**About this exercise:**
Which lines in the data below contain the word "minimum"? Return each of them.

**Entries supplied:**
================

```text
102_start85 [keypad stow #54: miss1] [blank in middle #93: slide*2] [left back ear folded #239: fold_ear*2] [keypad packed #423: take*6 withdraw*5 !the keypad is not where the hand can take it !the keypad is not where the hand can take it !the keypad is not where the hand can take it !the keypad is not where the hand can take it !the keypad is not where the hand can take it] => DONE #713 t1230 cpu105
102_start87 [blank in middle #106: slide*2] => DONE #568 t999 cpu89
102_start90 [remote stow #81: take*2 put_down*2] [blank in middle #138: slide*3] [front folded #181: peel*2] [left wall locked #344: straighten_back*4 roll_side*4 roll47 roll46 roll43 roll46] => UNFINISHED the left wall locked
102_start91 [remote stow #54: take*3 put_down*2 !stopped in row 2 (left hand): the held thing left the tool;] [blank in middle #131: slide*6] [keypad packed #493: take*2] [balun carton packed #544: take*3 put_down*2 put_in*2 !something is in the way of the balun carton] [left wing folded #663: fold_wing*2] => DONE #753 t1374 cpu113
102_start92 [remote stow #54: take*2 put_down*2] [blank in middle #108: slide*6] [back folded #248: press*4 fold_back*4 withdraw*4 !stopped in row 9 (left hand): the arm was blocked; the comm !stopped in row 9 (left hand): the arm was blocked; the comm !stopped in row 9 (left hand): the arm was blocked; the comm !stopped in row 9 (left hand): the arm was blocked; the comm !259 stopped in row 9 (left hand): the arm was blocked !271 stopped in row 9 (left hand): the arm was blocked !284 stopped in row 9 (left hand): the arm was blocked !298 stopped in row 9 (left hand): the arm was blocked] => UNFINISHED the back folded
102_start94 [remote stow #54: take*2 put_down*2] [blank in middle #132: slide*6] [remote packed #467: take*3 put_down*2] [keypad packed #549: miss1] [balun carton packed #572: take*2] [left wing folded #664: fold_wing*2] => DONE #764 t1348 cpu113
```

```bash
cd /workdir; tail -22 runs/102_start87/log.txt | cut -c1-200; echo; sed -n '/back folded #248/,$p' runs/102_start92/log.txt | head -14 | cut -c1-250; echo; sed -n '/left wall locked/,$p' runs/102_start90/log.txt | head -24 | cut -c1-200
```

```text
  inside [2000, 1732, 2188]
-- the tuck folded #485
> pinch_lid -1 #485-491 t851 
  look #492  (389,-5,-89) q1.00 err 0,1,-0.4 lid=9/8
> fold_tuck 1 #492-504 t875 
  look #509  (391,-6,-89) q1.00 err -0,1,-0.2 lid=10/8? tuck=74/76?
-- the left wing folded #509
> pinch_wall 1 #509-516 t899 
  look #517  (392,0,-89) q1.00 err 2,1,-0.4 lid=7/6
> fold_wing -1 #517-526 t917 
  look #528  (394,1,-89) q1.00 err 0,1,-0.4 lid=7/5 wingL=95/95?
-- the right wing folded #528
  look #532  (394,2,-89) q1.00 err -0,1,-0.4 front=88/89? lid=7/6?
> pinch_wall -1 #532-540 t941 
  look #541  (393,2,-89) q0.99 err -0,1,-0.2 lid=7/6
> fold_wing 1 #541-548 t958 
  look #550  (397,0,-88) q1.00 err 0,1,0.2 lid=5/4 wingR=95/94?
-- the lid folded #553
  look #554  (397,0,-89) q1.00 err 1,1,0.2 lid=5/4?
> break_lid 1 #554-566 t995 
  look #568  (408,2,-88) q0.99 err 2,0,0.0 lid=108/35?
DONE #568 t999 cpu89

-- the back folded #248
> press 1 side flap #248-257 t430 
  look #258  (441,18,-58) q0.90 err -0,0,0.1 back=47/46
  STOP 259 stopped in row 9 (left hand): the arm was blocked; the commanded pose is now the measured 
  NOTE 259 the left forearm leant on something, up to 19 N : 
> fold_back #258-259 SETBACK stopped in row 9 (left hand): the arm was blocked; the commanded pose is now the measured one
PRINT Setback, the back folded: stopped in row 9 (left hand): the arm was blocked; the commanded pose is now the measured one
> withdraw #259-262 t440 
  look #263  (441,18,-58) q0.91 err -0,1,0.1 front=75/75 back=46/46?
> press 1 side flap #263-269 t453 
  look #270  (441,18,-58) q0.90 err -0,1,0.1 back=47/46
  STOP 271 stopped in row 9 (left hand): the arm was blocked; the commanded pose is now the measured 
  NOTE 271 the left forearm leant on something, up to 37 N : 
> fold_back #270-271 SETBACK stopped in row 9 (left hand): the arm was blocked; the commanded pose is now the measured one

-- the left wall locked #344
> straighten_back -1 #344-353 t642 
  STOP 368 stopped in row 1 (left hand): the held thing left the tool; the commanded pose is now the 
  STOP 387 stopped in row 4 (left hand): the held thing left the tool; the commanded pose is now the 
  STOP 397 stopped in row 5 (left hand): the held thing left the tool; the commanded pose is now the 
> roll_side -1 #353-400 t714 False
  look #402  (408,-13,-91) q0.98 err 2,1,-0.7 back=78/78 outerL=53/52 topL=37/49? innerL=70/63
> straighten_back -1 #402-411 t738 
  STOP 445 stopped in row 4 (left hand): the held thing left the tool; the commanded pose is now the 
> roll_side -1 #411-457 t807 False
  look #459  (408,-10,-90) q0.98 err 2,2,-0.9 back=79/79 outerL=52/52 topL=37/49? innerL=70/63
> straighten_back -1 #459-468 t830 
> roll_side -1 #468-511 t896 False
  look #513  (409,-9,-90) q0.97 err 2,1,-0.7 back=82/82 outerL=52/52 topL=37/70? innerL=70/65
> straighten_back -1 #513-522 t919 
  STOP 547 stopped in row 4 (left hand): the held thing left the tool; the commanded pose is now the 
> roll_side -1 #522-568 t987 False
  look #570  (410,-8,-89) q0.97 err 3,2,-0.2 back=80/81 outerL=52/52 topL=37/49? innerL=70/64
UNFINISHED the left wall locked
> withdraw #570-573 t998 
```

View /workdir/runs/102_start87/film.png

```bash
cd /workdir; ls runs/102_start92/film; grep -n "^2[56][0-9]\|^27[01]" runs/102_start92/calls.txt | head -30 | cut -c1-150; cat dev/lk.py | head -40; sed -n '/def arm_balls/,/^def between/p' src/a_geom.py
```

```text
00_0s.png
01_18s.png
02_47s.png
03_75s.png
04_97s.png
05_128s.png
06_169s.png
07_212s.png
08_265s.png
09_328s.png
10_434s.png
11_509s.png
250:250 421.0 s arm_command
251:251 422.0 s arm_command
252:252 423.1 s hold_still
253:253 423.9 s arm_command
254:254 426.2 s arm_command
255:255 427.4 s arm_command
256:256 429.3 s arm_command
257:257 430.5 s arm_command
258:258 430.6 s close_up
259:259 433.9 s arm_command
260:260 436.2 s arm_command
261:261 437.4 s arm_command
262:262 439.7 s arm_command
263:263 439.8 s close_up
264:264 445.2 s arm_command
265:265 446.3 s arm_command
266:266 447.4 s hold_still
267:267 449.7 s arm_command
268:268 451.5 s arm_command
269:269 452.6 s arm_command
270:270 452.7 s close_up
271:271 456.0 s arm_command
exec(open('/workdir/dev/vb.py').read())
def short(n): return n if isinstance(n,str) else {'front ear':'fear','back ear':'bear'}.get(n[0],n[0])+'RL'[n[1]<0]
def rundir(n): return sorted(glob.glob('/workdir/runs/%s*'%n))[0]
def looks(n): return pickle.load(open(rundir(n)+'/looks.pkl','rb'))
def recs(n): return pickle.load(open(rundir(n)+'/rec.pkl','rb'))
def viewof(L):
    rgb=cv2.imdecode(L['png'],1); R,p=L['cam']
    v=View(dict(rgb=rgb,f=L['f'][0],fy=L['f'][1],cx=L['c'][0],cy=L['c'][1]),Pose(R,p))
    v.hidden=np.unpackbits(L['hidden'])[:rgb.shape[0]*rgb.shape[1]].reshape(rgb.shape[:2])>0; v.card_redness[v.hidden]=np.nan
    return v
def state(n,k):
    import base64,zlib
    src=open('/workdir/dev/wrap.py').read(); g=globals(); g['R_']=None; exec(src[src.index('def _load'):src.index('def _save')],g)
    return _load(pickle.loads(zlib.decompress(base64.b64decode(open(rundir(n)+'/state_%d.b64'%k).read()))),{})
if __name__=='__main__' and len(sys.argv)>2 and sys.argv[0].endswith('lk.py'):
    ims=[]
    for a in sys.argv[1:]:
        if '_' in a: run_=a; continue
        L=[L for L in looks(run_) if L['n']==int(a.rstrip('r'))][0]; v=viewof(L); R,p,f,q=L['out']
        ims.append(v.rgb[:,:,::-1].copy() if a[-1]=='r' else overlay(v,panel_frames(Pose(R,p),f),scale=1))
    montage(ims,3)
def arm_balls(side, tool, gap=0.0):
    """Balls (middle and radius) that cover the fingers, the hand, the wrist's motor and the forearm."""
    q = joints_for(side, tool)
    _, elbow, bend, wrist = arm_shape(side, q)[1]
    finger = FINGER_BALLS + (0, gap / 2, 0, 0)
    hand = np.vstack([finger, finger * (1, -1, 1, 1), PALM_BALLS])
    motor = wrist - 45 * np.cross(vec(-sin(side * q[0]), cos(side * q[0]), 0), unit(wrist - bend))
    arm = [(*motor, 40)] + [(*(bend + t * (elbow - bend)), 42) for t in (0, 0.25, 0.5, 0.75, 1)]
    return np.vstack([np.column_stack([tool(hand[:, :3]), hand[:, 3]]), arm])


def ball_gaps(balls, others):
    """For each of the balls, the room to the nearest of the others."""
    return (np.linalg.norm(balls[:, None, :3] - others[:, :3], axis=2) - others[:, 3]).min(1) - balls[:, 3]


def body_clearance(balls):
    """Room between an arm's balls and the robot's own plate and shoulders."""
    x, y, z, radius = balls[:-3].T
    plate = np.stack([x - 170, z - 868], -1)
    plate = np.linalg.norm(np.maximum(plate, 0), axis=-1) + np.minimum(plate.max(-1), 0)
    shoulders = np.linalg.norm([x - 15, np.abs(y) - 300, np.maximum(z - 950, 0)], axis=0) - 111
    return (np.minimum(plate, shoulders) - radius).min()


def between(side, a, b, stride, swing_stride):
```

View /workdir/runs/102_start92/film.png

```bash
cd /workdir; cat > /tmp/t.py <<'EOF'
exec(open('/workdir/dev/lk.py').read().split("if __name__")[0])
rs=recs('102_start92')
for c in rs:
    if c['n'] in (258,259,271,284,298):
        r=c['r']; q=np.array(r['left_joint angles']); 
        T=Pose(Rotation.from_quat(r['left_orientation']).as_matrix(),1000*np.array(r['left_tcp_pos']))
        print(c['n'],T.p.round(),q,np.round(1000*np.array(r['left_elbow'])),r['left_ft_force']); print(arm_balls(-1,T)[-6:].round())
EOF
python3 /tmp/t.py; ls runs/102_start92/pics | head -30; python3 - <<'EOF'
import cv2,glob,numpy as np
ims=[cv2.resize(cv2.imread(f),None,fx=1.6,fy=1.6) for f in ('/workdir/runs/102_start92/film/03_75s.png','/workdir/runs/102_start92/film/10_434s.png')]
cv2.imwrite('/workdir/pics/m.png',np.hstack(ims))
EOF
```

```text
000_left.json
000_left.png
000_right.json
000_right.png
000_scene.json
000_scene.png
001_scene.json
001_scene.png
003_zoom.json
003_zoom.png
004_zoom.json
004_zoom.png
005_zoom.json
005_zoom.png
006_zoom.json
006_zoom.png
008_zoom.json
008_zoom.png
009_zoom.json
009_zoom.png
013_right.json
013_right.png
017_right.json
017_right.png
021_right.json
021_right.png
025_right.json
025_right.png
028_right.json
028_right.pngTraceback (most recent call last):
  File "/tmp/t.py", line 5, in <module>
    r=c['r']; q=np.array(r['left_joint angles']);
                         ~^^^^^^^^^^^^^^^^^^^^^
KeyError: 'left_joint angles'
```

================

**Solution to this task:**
    plate = np.linalg.norm(np.maximum(plate, 0), axis=-1) + np.minimum(plate.max(-1), 0)
    return (np.minimum(plate, shoulders) - radius).min()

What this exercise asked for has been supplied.